Each signing request has a boolean field for whether or not the signed transaction should be broadcast to the associated chain after a signature has been created.

By default, the broadcast parameter is set to true.

Setting broadcast to false can be used in conjunction with the callback parameter to prove ownership of a specific public key. This functionality allows for the creation of "sign-in" like features, where an application can request you prove your identity by signing an arbitrary transaction and returning the signature for verification.


callback

An optional parameter of the signing request is the callback, which when set indicates how the EOSIO client should proceed after the transaction has completed. The callback itself is comprised of the following data:

struct callback {
    string url;
    bool background;
};

The url as defined in the callback is what an EOSIO client should trigger after the transaction has been signed or broadcast.
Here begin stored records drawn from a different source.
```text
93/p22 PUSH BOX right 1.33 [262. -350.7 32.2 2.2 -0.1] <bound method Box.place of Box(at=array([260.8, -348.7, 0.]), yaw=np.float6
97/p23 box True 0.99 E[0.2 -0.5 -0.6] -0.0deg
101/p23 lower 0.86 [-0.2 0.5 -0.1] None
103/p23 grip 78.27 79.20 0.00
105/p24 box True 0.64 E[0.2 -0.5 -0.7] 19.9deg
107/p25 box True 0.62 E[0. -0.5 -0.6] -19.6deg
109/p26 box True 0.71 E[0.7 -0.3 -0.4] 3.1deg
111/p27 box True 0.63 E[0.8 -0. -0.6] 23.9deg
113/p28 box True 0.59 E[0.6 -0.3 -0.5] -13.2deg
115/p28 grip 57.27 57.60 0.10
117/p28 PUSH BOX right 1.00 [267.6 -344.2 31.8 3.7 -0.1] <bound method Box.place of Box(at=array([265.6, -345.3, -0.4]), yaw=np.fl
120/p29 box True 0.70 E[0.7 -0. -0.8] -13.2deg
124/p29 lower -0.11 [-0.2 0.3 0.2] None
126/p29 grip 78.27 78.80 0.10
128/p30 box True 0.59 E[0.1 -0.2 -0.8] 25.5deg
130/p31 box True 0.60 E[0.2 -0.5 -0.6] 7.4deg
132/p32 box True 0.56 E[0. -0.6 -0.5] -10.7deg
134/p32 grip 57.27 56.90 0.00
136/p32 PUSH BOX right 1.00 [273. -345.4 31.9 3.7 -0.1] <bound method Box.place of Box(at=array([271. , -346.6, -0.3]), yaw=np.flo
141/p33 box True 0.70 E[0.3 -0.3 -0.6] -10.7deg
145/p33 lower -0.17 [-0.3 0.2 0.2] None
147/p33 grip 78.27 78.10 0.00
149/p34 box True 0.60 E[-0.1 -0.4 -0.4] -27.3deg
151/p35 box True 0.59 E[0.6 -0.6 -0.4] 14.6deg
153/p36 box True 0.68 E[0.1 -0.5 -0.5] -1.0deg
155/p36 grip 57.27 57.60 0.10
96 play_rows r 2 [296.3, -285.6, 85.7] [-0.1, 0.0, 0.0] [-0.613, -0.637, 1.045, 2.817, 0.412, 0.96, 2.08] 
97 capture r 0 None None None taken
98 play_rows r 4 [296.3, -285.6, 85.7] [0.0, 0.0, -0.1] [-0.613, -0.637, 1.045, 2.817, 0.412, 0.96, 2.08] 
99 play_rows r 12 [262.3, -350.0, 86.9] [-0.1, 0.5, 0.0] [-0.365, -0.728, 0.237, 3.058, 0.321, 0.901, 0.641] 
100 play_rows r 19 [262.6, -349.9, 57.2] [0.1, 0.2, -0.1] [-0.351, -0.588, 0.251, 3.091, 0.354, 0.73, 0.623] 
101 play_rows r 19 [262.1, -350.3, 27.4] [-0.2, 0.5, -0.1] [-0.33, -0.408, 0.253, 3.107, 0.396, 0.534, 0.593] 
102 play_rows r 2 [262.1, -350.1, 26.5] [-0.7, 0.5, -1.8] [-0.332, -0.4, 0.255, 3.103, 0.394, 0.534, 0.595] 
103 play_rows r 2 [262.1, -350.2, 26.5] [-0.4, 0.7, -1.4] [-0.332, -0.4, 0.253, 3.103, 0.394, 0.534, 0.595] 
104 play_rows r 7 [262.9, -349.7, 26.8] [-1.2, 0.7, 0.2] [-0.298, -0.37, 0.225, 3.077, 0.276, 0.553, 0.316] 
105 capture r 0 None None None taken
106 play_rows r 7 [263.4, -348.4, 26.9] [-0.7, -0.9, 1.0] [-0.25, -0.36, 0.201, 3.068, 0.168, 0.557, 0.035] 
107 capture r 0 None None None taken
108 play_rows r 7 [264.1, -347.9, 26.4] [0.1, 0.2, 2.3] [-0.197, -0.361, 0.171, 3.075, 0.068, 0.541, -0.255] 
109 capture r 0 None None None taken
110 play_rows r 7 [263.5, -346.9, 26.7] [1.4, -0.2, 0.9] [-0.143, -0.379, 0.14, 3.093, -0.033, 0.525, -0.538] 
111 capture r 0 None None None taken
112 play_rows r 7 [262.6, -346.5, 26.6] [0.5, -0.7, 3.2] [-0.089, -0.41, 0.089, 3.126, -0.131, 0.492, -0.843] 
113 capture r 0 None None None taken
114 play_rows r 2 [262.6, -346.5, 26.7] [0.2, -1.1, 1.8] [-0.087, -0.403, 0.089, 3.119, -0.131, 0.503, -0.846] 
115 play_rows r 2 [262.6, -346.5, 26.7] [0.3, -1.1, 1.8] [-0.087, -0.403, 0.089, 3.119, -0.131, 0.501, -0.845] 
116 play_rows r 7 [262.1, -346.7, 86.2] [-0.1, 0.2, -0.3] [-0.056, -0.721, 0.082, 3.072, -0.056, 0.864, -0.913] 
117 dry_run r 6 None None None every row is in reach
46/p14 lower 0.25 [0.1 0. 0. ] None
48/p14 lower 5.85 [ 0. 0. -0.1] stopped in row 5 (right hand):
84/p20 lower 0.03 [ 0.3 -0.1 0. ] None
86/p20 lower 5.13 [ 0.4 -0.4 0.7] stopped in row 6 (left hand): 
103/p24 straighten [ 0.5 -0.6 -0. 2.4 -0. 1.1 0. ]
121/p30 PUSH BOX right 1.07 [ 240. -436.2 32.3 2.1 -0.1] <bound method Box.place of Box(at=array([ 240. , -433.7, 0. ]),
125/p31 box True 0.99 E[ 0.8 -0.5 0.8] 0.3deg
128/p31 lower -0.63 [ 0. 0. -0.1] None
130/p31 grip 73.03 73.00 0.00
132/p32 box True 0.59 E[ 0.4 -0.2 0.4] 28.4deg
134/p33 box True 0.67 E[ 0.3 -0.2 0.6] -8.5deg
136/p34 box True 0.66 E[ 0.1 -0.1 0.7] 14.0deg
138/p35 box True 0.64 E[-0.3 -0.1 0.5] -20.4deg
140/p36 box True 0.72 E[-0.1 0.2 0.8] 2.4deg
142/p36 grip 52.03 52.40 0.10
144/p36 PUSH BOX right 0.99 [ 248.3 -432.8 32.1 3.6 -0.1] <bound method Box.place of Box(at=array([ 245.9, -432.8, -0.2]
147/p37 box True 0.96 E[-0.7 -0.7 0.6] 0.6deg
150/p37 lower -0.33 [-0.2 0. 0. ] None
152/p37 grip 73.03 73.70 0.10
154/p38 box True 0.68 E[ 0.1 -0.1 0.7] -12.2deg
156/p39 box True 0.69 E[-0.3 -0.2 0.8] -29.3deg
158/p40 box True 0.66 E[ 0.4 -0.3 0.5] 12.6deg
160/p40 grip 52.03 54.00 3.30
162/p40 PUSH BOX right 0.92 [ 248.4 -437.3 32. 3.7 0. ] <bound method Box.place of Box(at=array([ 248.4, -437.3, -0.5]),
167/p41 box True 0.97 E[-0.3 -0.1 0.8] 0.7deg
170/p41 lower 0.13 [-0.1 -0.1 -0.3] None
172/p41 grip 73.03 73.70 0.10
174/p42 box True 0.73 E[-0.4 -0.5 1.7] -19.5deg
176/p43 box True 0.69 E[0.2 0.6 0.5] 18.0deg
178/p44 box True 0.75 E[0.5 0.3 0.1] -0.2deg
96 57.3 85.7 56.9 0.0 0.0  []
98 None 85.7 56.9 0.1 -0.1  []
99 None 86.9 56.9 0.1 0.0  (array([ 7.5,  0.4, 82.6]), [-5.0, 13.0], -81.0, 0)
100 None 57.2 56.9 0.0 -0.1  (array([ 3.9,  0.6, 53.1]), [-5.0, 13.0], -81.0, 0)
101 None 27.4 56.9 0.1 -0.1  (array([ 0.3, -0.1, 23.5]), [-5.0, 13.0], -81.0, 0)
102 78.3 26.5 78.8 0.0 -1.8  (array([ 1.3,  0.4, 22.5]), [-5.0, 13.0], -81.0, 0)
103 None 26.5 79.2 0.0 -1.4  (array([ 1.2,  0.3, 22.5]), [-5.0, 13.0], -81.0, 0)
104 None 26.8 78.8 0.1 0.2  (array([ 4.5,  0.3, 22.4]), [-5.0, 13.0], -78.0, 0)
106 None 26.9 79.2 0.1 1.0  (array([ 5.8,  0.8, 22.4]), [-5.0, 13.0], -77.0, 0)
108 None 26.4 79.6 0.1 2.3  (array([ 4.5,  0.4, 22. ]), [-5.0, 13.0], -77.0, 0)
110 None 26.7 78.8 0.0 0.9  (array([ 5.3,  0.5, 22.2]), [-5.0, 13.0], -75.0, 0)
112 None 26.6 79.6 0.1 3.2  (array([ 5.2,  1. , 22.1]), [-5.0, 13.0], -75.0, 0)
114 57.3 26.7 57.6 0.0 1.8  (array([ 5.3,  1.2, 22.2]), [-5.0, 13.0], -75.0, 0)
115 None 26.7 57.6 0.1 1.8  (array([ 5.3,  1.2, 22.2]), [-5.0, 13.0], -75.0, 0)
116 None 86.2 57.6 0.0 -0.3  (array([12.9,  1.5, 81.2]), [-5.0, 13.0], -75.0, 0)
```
The background value dictates the behavior of EOSIO client, indicating whether it should trigger the callback in the native OS handler (e.g. opening a web browser for http or https) or perform it in the background. If set to true and the URL protocol is either http or https, EOSIO clients should POST to the URL instead of redirecting/opening it in a web browser. For other protocols background behavior is up to the implementer.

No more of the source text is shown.